Dementia with Lewy bodies (DLB) accounts for 10%–15% of dementia cases at autopsy and has distinct clinical features associated with earlier institutionalisation and a higher level of carer distress than are seen in Alzheimer's disease (AD). At present, there is on-going debate as to whether DLB is associated with a more rapid cognitive decline than AD. An understanding of the rate of decline of cognitive and non-cognitive symptoms in DLB may help patients and carers to plan for the future.

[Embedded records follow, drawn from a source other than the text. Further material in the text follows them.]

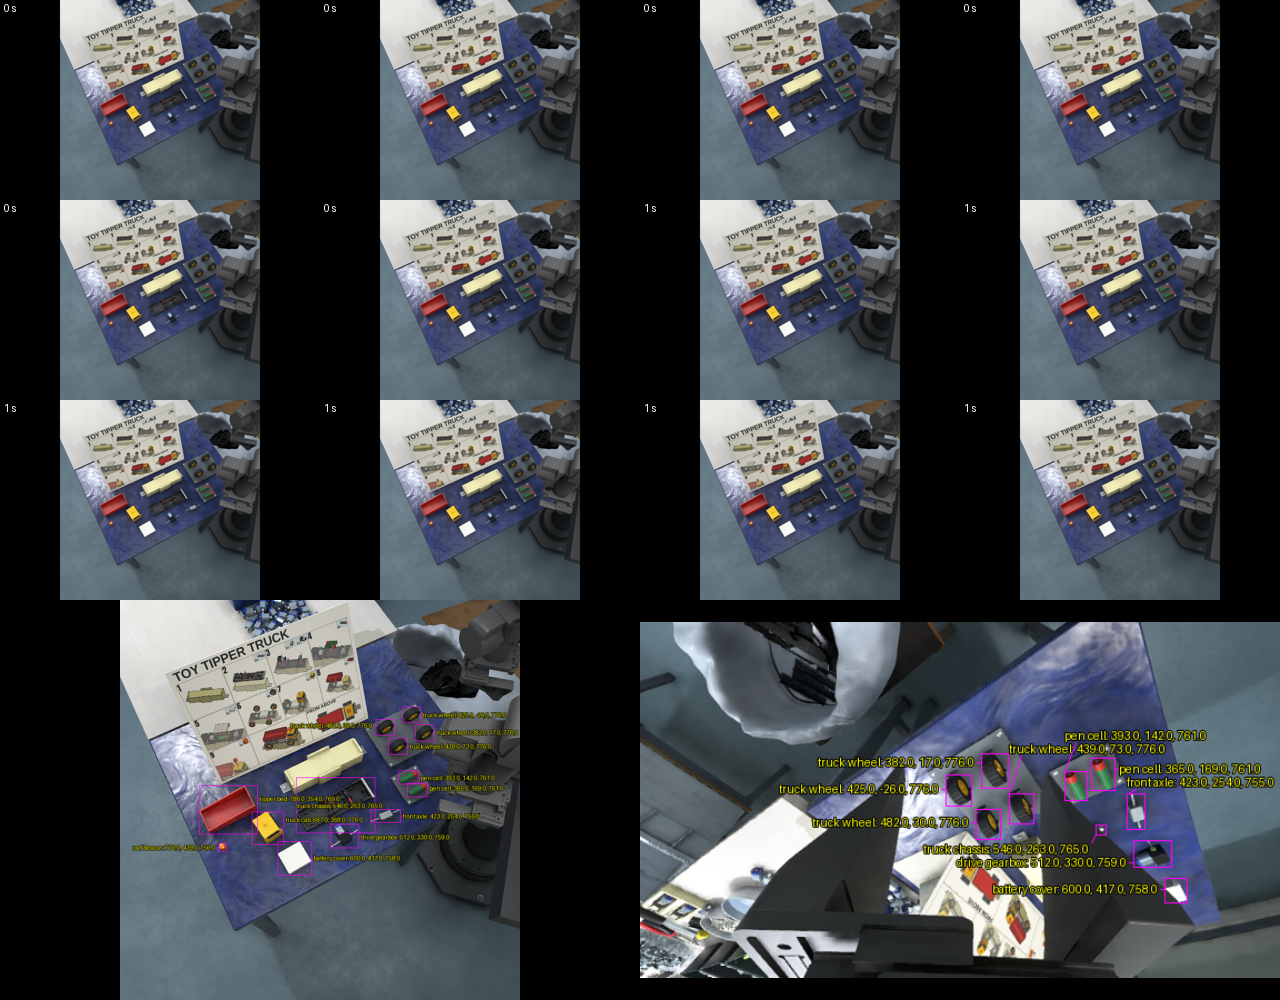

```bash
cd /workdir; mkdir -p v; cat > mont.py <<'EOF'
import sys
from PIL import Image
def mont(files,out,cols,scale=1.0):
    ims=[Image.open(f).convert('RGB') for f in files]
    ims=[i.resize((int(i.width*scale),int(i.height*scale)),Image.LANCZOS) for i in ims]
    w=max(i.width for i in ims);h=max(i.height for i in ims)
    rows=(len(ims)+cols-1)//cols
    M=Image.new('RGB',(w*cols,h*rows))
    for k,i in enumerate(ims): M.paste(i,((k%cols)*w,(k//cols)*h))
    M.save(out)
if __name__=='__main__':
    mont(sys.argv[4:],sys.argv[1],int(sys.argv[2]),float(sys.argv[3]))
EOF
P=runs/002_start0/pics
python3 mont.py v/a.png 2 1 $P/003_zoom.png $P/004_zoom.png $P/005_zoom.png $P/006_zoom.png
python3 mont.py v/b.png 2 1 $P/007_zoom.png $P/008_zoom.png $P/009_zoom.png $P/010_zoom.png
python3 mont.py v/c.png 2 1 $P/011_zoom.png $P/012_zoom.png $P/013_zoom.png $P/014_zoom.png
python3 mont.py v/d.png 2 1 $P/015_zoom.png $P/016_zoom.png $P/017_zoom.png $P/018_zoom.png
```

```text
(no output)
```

In this cohort study, the authors compared 100 AD and 58 DLB subjects at baseline and at 12-month follow-up on cognitive and neuropsychiatric measures.
Patients were recruited from 40 European centres.
Subjects with mild–moderate dementia. Diagnosis of DLB or AD required agreement between consensus panel clinical diagnosis and visual rating of 123I-FP-CIT (dopamine transporter) single photon emission computed tomography neuroimaging.
The Cambridge Cognitive Examination including Mini-Mental State Examination and Neuropsychiatric Inventory (NPI).
The AD and DLB groups did not differ at baseline in terms of age, gender, Clinical Dementia Rating score and use of cholinesterase inhibitors or memantine. NPI and NPI carer distress scores were statistically significantly higher for DLB subjects at baseline and at follow-up, and there were no differences between AD and DLB in cognitive scores at baseline or at follow-up. There was no significant difference in rate of progression of any of the variables analysed.
DLB subjects had more neuropsychiatric features at baseline and at follow-up than AD, but the authors did not find any statistically significant difference in rate of progression between the mild–moderate AD and DLB groups on cognitive or neuropsychiatric measures over a 12-month follow-up period.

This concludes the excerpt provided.